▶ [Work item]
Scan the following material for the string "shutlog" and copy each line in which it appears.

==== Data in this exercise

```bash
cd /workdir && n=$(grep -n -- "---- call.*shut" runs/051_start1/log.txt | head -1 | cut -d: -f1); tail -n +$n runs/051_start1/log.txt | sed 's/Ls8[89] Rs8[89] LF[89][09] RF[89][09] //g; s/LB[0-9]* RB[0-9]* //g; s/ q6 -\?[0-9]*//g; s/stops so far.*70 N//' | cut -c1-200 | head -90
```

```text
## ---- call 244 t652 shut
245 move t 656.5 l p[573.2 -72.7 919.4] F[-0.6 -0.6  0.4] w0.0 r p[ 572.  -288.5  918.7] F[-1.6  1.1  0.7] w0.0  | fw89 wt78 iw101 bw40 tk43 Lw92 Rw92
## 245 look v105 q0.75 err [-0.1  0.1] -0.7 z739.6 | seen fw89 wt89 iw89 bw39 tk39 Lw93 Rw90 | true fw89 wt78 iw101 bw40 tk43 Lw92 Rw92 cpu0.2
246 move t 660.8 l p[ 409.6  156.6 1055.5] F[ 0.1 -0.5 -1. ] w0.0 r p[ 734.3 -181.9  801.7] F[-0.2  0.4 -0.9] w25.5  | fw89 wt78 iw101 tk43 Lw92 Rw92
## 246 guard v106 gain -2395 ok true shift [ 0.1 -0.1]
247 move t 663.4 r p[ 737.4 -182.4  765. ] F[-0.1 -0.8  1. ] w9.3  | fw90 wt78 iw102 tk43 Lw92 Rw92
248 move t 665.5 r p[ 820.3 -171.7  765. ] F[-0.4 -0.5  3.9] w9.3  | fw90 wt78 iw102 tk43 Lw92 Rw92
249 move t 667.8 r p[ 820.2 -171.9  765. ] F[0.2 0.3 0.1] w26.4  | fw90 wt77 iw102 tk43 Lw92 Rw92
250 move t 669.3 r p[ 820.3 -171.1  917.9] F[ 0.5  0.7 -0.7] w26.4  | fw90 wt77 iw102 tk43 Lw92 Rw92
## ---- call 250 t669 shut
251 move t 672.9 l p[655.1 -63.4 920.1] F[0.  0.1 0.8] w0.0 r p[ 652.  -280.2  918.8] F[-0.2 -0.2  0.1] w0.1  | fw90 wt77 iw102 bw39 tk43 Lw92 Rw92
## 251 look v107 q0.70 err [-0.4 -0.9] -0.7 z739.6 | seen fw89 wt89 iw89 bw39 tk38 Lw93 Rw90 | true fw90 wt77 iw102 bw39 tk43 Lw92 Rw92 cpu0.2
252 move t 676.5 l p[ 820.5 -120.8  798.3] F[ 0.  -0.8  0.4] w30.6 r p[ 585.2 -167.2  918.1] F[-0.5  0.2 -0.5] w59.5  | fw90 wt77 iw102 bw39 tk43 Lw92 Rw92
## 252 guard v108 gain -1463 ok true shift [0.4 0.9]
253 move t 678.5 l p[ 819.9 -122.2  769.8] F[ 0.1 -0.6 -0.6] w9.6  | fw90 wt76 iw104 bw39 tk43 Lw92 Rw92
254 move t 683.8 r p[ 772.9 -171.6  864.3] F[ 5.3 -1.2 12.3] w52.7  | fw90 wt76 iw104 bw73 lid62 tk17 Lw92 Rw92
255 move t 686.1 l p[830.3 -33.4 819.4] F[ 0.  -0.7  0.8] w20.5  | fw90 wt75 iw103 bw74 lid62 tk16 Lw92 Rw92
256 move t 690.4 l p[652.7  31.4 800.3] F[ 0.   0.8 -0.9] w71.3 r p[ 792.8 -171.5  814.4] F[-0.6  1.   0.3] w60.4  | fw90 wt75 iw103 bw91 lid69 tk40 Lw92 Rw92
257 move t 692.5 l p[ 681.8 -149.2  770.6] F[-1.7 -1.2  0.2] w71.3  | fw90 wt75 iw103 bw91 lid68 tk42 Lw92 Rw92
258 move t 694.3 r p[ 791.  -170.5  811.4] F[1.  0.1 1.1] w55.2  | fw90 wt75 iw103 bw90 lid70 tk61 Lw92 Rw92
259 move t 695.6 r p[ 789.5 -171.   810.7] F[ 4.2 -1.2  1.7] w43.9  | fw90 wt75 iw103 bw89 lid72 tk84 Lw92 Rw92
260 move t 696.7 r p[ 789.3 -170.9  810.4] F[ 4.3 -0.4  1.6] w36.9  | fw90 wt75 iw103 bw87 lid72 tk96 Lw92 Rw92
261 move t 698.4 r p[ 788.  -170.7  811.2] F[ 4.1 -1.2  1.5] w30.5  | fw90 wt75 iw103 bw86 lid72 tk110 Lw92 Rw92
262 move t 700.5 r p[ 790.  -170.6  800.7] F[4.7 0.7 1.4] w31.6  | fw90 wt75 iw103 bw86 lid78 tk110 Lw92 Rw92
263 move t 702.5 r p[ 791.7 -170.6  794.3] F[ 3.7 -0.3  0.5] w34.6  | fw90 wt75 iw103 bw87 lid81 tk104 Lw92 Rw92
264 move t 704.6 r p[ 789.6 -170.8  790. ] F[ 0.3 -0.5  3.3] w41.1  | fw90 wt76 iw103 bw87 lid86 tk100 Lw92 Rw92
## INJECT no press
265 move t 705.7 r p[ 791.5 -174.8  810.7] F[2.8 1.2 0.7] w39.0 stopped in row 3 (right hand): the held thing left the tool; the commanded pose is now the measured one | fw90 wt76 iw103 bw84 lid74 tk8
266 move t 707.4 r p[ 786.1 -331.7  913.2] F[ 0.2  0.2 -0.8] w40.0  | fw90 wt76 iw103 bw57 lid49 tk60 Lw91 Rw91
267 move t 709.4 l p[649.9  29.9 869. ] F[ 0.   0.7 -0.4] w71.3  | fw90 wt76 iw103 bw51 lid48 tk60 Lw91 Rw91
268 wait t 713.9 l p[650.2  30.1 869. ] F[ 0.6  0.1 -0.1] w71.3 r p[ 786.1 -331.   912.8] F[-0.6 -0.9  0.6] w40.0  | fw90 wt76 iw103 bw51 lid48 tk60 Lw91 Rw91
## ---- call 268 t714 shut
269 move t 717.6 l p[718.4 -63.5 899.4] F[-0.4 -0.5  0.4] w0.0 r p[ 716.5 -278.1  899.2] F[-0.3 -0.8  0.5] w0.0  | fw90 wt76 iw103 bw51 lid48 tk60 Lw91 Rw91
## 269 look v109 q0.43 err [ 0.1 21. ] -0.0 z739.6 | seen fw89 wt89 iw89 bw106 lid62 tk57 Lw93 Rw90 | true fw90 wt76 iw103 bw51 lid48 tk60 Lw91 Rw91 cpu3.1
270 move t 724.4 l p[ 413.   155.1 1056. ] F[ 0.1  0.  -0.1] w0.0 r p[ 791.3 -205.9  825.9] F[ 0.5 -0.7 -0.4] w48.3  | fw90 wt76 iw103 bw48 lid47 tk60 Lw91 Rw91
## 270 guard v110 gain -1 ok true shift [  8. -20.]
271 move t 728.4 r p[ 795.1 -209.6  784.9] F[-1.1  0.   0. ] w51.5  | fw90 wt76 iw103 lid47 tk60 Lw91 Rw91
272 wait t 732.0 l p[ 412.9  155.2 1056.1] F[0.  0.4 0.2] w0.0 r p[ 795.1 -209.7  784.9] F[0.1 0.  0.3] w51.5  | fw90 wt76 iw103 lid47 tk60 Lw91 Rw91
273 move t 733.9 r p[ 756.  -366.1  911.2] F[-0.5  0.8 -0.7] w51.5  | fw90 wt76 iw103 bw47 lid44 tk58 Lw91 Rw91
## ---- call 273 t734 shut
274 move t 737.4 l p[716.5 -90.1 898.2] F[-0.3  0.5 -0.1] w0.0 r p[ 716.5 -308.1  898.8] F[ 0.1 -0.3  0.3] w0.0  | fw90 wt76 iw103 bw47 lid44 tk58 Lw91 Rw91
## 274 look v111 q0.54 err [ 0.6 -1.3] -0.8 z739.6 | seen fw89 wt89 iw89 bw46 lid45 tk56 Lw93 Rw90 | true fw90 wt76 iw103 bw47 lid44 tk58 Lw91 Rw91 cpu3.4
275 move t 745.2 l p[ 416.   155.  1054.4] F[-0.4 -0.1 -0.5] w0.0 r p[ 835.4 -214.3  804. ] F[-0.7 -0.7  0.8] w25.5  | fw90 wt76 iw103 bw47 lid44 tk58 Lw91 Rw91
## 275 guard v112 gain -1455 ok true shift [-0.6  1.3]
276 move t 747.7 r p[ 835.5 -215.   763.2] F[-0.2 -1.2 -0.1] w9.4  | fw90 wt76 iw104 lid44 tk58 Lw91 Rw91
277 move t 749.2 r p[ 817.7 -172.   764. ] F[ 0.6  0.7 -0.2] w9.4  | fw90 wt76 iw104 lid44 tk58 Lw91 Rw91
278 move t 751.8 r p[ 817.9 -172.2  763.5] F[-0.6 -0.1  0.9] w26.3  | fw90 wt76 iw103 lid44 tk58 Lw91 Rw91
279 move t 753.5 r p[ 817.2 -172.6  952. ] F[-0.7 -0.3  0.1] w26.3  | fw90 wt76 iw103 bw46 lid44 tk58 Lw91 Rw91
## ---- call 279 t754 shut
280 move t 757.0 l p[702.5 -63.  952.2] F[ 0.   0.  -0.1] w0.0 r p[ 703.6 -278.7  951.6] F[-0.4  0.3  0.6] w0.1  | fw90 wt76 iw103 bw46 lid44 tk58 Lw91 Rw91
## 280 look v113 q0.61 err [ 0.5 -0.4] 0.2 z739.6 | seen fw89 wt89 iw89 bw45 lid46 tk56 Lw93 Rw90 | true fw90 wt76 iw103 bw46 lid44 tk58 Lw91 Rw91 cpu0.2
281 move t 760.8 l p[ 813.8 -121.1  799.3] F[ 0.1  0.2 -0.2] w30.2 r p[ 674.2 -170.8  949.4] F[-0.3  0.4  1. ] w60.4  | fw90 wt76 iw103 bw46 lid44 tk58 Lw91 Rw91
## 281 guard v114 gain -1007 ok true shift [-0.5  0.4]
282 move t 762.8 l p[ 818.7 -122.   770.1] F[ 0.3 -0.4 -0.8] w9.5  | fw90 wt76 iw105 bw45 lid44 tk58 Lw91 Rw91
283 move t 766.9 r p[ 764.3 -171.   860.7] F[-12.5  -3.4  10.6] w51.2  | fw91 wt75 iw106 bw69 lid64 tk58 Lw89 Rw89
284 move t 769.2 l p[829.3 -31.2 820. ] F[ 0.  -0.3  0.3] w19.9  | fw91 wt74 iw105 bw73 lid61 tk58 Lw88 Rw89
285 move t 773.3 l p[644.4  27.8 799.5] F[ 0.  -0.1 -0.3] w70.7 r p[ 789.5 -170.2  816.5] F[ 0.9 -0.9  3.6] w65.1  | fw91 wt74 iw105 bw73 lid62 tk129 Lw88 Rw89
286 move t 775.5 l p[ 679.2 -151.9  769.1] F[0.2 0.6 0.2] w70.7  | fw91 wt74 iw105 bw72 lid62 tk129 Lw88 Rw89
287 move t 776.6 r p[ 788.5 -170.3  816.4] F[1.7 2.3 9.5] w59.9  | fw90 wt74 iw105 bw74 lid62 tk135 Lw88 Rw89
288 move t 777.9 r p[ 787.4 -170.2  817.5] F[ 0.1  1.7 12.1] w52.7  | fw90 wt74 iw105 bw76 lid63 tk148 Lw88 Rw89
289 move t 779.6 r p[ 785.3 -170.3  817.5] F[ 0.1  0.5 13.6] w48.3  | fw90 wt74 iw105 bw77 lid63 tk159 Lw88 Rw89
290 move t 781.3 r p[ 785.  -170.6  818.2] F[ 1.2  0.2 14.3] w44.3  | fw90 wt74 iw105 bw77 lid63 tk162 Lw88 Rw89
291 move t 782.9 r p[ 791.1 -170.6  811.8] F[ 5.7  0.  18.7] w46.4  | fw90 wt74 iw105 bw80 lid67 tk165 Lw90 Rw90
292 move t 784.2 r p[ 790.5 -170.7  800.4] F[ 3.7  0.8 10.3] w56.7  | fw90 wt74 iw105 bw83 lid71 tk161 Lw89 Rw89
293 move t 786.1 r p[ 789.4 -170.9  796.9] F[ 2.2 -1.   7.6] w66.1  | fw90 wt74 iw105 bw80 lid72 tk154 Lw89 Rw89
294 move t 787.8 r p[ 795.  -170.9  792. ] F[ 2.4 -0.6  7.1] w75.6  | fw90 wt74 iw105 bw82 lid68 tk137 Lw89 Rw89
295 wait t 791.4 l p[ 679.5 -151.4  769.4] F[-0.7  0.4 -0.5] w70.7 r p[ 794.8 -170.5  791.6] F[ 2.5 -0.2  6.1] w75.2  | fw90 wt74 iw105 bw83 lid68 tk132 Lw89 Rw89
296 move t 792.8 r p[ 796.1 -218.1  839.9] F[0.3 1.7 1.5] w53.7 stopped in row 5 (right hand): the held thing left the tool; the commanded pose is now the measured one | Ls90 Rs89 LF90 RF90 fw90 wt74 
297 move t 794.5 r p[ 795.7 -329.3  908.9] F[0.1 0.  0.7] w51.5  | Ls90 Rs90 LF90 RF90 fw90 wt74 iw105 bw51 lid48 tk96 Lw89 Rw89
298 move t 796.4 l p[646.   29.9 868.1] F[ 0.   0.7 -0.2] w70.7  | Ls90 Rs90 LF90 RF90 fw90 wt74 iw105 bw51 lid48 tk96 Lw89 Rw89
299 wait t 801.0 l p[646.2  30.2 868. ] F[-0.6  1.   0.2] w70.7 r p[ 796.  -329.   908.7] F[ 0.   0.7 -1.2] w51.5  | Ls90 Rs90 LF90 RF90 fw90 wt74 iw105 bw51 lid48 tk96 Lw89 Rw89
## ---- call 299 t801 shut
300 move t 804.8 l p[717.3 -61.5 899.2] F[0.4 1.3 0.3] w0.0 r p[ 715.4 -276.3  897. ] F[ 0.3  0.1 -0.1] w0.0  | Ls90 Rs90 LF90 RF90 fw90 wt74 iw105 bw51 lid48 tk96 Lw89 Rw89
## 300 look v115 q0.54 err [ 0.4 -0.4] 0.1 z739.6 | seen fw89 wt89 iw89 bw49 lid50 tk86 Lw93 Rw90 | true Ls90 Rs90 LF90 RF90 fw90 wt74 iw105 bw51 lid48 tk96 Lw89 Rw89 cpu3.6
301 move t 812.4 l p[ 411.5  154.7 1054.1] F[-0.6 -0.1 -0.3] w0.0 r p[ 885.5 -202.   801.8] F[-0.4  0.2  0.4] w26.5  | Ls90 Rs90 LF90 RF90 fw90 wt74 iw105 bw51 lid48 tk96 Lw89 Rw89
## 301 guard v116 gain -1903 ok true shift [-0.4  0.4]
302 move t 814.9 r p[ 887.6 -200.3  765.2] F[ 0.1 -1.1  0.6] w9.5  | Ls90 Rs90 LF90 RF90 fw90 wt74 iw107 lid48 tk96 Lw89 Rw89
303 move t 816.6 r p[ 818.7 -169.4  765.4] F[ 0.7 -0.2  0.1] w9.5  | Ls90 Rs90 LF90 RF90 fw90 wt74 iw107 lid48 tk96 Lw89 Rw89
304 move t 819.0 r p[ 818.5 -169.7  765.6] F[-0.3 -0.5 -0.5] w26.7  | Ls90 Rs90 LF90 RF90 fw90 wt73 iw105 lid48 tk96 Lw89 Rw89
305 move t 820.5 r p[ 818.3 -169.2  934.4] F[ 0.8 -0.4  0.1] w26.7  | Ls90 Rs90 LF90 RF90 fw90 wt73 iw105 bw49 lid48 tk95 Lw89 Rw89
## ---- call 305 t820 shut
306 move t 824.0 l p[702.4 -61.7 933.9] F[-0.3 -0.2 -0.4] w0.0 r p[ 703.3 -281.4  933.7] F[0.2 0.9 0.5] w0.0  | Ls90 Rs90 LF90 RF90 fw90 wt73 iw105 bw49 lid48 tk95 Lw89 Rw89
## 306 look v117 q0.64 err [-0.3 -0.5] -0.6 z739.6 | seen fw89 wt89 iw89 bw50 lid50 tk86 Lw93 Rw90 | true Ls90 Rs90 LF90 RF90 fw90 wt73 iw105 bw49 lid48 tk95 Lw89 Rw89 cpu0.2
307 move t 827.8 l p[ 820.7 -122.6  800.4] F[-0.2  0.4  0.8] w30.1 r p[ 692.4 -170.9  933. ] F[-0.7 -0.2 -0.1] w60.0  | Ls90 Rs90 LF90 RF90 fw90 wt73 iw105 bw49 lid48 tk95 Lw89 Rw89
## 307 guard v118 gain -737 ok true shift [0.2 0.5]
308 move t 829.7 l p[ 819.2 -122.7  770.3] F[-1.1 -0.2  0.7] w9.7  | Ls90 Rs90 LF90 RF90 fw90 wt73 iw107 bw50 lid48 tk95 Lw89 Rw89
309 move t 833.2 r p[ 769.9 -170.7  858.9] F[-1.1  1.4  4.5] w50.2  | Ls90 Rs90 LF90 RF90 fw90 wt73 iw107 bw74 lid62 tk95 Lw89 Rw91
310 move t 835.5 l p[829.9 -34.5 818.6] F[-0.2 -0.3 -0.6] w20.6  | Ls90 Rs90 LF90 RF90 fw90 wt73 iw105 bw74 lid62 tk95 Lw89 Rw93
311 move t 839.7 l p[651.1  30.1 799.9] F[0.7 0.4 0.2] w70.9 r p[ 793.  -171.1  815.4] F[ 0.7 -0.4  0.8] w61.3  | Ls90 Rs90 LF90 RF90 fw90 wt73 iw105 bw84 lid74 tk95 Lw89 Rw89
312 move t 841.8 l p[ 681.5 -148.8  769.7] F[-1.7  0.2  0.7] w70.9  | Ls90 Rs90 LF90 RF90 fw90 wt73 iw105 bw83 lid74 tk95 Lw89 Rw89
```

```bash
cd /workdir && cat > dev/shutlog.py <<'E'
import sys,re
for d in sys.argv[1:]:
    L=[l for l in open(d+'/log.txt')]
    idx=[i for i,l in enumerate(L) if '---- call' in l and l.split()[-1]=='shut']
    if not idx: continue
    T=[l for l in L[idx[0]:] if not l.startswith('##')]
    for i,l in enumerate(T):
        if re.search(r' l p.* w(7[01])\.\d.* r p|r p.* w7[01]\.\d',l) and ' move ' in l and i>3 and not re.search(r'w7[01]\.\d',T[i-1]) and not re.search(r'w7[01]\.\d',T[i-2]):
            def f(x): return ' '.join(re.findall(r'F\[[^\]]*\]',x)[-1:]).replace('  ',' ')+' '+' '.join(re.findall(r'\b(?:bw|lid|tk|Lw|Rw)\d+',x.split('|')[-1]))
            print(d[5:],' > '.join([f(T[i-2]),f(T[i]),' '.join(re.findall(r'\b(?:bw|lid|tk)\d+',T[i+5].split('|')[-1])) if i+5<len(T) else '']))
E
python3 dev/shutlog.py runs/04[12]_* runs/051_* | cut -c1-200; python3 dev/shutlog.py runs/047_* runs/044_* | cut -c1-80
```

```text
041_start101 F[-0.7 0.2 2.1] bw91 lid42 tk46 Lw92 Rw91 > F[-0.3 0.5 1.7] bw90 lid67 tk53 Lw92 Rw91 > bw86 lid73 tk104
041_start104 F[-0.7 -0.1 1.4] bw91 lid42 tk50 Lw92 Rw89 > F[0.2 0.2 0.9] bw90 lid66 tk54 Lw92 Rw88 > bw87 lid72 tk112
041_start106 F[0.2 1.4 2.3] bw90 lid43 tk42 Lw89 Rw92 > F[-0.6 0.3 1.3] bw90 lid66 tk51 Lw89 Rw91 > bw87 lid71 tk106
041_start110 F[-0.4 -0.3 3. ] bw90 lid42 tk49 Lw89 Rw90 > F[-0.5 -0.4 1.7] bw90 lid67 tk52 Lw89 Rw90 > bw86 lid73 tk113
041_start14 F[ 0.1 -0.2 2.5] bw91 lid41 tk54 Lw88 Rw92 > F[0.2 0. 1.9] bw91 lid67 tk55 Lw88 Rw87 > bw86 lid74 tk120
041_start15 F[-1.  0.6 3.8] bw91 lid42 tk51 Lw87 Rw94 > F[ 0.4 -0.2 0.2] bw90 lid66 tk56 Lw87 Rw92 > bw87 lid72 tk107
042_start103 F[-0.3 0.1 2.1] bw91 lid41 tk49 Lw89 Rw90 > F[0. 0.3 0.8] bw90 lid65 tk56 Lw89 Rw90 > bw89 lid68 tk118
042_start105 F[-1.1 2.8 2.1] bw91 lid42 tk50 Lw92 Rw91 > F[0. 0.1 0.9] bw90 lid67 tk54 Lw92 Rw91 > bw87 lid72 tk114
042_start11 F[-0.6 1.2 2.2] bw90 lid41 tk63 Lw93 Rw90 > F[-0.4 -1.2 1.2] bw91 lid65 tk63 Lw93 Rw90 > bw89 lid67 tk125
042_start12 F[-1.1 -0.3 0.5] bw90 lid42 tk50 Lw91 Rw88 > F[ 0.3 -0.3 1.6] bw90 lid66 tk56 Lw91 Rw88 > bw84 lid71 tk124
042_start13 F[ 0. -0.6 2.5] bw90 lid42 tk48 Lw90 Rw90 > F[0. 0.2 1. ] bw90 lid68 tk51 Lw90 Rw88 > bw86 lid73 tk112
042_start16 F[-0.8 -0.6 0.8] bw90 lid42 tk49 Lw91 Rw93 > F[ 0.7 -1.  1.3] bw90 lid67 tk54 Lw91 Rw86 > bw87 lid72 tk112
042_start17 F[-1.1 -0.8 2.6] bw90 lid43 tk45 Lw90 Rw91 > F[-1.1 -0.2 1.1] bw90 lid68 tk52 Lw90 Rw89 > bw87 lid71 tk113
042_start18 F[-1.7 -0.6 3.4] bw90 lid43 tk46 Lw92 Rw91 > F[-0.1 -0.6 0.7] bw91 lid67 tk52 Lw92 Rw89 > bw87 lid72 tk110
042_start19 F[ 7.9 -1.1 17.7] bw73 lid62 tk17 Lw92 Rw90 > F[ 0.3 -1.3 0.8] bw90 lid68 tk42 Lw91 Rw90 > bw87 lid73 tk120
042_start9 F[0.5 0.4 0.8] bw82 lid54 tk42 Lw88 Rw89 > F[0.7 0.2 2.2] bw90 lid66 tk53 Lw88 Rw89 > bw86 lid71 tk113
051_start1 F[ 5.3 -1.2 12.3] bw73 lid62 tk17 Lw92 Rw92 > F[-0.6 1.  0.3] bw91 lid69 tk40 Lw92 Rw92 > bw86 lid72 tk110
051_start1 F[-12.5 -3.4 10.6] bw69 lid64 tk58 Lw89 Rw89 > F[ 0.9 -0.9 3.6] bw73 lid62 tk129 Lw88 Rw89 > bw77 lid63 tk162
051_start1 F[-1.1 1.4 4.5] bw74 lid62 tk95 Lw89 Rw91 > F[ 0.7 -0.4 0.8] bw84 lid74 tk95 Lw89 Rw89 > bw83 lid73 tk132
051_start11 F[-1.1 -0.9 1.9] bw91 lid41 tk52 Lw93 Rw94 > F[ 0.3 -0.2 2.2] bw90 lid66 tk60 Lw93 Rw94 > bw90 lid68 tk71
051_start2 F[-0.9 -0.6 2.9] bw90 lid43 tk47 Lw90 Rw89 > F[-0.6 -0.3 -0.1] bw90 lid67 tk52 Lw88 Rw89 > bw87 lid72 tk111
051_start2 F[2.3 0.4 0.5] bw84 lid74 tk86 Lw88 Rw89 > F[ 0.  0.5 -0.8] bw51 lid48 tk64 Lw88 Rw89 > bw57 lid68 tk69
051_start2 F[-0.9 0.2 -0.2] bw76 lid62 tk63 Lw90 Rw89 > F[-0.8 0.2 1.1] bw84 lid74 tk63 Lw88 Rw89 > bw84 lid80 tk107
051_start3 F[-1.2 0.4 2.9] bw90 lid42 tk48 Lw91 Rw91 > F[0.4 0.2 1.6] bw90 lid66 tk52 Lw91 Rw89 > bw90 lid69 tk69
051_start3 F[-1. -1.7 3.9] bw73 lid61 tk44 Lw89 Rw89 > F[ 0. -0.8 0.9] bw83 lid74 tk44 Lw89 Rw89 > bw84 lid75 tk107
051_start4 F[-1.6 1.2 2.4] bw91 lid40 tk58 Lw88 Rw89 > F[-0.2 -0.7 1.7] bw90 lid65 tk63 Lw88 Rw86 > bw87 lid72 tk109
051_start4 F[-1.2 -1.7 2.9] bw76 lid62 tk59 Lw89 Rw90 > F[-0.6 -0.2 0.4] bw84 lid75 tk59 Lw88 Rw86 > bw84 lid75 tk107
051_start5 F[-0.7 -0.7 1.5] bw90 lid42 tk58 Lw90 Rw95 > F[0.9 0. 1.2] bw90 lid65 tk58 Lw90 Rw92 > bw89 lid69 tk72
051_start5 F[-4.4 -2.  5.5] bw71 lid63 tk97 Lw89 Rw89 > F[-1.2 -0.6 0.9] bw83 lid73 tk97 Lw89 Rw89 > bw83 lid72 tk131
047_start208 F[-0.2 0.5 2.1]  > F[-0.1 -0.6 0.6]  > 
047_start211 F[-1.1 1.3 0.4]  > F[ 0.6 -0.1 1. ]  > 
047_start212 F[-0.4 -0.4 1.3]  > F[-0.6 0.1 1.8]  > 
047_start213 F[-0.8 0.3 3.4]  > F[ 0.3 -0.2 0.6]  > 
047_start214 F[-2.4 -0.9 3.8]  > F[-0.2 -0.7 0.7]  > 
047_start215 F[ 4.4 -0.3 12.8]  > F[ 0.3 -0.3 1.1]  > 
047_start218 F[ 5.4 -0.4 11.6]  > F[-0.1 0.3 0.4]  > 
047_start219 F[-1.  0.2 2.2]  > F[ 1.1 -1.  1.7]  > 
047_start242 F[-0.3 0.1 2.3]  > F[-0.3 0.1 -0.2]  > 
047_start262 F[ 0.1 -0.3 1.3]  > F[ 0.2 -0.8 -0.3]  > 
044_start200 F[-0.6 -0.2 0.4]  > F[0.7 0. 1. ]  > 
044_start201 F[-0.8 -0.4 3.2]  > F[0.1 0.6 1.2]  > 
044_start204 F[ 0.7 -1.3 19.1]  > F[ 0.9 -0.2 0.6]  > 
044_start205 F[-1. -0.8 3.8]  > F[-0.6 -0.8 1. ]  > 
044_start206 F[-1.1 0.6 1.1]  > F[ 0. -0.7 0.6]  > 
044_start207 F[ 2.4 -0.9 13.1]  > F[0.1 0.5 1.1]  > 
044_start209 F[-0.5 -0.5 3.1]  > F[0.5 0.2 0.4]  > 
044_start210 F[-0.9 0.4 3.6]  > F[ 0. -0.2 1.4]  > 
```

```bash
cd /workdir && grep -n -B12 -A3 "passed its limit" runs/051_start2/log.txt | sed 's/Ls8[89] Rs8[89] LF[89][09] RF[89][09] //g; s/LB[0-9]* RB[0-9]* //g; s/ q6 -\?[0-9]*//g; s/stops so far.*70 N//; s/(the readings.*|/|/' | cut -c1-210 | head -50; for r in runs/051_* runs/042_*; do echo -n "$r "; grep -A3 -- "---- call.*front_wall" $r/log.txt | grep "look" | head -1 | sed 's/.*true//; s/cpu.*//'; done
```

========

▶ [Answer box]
cd /workdir && cat > dev/shutlog.py <<'E'
python3 dev/shutlog.py runs/04[12]_* runs/051_* | cut -c1-200; python3 dev/shutlog.py runs/047_* runs/044_* | cut -c1-80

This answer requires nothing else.